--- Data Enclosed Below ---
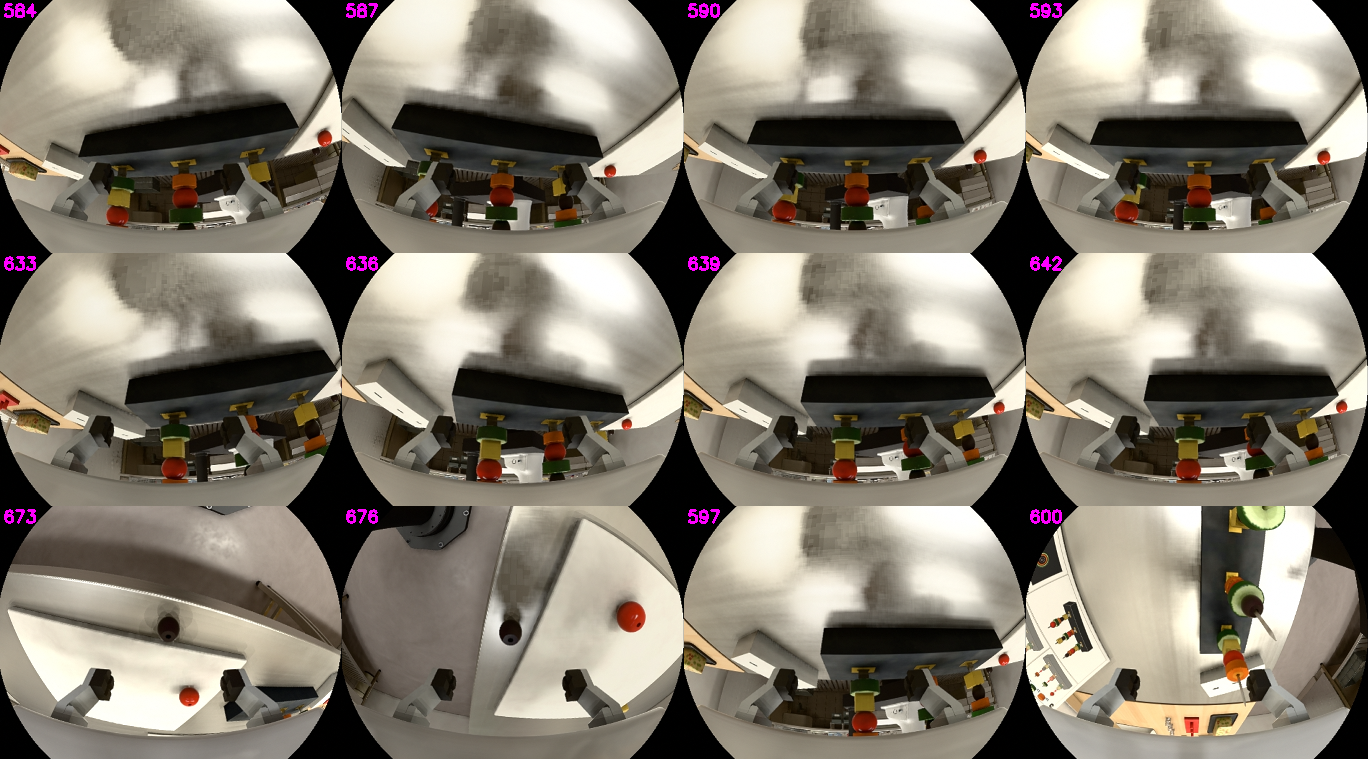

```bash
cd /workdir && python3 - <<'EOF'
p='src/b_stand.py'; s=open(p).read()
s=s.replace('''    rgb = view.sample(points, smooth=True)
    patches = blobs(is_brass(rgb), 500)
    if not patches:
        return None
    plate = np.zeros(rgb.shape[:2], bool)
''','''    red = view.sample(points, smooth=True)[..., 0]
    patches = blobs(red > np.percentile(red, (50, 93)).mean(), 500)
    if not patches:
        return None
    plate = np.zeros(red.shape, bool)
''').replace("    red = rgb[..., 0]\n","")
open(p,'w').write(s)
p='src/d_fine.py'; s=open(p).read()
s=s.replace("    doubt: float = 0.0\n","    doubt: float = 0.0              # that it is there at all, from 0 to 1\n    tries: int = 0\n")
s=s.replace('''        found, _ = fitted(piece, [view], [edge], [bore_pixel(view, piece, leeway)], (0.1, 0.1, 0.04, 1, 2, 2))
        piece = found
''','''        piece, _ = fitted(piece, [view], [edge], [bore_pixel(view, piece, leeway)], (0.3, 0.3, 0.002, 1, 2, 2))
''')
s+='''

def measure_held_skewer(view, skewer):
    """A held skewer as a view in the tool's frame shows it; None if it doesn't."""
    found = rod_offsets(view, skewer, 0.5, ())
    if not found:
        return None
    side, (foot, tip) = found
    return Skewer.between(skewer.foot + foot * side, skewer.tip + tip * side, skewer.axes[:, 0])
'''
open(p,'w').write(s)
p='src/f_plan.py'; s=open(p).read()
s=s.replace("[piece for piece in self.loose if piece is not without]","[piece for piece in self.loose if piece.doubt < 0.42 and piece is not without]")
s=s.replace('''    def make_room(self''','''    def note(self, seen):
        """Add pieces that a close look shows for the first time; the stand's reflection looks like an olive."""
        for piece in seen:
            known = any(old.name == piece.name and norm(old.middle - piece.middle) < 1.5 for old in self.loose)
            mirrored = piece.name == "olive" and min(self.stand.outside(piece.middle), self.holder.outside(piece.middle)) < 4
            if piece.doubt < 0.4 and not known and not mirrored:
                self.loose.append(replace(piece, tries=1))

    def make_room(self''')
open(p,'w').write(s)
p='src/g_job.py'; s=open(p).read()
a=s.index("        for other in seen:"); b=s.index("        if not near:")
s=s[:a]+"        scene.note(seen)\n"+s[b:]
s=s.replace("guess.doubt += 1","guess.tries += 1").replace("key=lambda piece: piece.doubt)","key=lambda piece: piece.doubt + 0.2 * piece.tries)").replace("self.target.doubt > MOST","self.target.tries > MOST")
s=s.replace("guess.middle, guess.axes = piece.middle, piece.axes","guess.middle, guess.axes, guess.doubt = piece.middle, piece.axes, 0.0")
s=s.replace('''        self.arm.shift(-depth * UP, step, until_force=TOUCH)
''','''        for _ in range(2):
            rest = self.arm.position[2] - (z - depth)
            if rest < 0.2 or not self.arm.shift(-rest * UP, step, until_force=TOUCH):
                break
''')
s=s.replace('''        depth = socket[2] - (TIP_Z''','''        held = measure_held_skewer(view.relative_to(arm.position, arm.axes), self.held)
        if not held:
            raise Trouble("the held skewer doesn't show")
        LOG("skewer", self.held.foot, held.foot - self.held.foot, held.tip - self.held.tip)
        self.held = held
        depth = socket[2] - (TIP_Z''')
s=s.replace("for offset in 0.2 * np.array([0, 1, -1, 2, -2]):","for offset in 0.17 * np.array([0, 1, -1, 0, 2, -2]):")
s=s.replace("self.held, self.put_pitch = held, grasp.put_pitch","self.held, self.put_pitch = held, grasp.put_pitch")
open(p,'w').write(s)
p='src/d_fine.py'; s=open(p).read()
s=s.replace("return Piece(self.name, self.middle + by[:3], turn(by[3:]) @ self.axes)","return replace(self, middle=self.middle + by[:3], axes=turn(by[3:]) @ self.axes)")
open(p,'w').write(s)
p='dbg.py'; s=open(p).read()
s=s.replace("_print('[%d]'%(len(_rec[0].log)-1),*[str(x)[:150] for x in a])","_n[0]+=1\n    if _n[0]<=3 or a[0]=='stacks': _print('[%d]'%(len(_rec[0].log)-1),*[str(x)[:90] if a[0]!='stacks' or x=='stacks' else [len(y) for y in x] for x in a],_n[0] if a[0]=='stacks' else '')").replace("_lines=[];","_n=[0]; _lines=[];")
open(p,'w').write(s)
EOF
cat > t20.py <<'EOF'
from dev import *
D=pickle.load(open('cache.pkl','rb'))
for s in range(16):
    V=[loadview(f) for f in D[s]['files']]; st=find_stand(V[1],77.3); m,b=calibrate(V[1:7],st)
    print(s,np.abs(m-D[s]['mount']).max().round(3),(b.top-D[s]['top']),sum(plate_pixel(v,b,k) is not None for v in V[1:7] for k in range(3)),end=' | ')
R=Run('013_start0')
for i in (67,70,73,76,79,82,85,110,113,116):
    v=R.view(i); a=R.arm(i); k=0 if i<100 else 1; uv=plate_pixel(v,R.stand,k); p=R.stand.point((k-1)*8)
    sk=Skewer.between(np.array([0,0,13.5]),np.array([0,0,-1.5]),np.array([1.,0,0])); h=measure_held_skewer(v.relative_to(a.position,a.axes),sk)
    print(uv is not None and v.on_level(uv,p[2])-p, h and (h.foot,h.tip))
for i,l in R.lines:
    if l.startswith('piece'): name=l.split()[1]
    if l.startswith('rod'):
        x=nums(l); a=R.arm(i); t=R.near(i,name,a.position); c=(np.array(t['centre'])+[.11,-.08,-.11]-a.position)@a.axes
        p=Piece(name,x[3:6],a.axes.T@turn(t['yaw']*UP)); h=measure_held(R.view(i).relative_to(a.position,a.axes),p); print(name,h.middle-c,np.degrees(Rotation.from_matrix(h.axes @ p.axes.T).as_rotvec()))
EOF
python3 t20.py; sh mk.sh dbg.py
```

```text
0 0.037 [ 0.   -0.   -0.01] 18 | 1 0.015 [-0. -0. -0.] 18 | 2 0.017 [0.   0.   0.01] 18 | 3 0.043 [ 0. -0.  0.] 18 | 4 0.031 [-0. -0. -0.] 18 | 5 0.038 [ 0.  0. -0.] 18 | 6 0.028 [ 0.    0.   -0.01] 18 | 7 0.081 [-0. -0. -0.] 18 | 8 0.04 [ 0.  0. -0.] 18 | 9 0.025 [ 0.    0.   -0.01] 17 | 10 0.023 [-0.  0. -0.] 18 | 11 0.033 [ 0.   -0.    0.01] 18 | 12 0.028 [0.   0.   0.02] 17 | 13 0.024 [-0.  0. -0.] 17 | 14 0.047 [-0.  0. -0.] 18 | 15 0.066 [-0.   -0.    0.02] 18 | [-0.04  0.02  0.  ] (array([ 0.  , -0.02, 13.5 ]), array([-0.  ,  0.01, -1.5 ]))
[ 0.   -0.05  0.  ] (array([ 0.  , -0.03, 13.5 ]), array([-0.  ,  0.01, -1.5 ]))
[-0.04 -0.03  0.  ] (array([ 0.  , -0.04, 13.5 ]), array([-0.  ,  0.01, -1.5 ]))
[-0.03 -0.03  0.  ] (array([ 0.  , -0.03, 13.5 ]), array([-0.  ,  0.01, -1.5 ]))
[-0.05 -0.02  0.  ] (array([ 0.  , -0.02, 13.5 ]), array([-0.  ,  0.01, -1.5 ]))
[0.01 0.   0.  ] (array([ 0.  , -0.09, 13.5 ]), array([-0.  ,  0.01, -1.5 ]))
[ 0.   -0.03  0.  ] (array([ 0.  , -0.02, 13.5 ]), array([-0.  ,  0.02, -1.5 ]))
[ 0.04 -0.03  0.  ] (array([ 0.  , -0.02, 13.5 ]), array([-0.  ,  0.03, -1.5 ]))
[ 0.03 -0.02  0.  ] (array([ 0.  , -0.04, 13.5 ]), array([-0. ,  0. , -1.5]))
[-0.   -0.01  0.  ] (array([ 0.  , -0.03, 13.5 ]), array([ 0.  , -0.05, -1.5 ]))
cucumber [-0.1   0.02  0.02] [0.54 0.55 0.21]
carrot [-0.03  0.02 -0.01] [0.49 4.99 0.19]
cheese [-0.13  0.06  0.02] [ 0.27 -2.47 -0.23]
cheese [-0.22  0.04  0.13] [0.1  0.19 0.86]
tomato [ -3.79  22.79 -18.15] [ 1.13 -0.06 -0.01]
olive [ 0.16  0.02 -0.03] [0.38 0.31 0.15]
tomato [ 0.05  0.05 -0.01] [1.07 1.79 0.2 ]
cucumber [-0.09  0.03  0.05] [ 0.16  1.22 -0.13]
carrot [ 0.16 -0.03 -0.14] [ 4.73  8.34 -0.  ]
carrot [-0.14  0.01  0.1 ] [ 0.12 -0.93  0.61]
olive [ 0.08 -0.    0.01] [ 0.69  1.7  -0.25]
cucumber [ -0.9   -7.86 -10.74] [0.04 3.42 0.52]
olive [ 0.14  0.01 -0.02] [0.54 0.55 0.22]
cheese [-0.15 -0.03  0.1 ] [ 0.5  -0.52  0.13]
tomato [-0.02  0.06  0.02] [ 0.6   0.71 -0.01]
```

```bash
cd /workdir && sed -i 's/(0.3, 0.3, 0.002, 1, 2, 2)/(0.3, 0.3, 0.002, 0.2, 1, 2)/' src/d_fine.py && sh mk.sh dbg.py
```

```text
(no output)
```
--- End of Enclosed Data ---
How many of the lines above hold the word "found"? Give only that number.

5